For at least 400 years, a theory of “race” has been a lens through which many individuals, leaders, and nations have determined who belongs and who does not. Theories about “race” include the notion that human beings can be classified into different races according to certain physical characteristics, such as skin color, eye shape, and hair form. The theory has led to the common, but false, belief that some “races” have intellectual and physical abilities that are superior to those of other “races.” Biologists and geneticists today have not only disproved this claim, they have also declared that there is no genetic or biological basis for categorizing people by race. According to microbiologist Pilar Ossorio:
Are the people who we call Black more like each other than they are like people who we call white, genetically speaking? The answer is no. There’s as much or more diversity and genetic difference within any racial group as there is between people of different racial groups.
As professor Evelynn Hammonds states in the film Race: The Power of an Illusion: “Race is a human invention. We created it, and we have used it in ways that have been in many, many respects quite negative and quite harmful.”
When the scientific and intellectual ideals of the Enlightenment came to dominate the thinking of most Europeans in the 1700s, they exposed a basic contradiction between principle and practice: the enslavement of human beings.
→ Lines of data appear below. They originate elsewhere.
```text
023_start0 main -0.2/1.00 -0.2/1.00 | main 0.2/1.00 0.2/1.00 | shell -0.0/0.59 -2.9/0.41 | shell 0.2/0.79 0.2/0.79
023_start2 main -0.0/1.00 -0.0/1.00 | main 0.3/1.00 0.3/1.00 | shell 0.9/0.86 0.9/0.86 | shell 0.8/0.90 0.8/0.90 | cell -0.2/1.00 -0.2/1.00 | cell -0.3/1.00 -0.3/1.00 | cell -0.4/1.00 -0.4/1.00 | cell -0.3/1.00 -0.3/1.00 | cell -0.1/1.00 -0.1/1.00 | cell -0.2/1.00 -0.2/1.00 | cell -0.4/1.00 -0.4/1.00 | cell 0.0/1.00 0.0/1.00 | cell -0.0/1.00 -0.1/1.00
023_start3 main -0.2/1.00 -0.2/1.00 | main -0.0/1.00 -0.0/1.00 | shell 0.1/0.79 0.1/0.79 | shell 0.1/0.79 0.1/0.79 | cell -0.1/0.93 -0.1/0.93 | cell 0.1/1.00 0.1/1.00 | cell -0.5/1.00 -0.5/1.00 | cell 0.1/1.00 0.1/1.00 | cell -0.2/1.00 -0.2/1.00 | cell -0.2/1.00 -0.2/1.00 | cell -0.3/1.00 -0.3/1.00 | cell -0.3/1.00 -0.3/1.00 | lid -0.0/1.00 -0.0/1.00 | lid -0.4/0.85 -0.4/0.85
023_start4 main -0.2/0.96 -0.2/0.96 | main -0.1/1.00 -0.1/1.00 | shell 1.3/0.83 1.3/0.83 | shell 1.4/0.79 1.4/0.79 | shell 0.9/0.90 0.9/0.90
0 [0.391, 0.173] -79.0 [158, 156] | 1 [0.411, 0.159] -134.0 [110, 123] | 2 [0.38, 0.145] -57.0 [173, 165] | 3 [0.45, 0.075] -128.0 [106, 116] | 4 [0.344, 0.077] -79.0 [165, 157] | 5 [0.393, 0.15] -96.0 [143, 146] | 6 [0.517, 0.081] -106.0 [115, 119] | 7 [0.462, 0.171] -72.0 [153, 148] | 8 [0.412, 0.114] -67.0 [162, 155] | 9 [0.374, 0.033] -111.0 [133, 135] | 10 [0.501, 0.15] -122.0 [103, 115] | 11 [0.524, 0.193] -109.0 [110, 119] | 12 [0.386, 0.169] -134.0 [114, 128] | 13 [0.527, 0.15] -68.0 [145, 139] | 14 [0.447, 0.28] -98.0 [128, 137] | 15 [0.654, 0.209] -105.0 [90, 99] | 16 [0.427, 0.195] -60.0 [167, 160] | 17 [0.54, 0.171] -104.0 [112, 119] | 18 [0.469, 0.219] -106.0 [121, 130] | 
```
Despite the fact that Enlightenment ideals of human freedom and equality inspired revolutions in the United States and France, the practice of slavery persisted throughout the United States and European empires. In the late 1700s and early 1800s, American and European scientists tried to explain this contradiction through the study of “race science,” which advanced the idea that humankind is divided into separate and unequal races. If it could be scientifically proven that Europeans were biologically superior to those from other places, especially Africa, then Europeans could justify slavery and other imperialistic practices.
Prominent scientists from many countries, including Sweden, the Netherlands, England, Germany, and the United States, used “race science” to give legitimacy to the race-based divisions in their societies. Journalists, teachers, and preachers popularized their ideas. Historian Reginald Horsman, who studied the leading publications of the time, describes the false messages about race that were pervasive throughout the nineteenth century:
One did not have to read obscure books to know that the Caucasians were innately superior, and that they were responsible for civilization in the world, or to know that inferior races were destined to be overwhelmed or even to disappear.
Some scientists and public figures challenged race science. In an 1854 speech, Frederick Douglass, the formerly enslaved American political activist, argued:
The whole argument in defense of slavery becomes utterly worthless the moment the African is proved to be equally a man with the Anglo-Saxon. The temptation, therefore, to read the Negro out of the human family is exceedingly strong.
Douglass and others who spoke out against race science were generally ignored or marginalized.
By the late 1800s, the practice of eugenics emerged out of race science in England, the United States, and Germany. Eugenics is the use of so-called science to improve the human race, both by breeding “society’s best with the best” and by preventing “society’s worst” from breeding at all. Eugenicists believed that a nation is a biological community that must be protected from “threat,” which they often defined as mixing with allegedly inferior “races.”
In the early twentieth century, influential German biologist Ernst Haeckel divided humankind into races and ranked them. In his view, “Aryans”—a mythical race from whom many northern Europeans believed they had descended—were at the top of the rankings and Jews and Africans were at the bottom. Ideas of race and eugenics would become central to Nazi ideology in the 1920s, 1930s, and 1940s.
Despite the fact that one’s race predicts almost nothing else about an individual’s physical or intellectual capacities, people still commonly believe in a connection between race and certain biological abilities or deficiencies. The belief in this connection leads to racism. As scholar George Fredrickson explains, racism has two components: difference and power.
It originates from a mindset that regards “them” as different from “us” in ways that are permanent and unbridgeable. This sense of difference provides a motive or rationale for using our power advantage to treat the...Other in ways that we would regard as cruel or unjust if applied to members of our own group.
The idea that there is an underlying biological link between race and intellectual or physical abilities (or deficiencies) has persisted for hundreds of years. Learning that race is a social concept, not a scientific fact, may be challenging for students. They may need time to absorb the reality behind the history of race because it conflicts with the way many in our society understand it.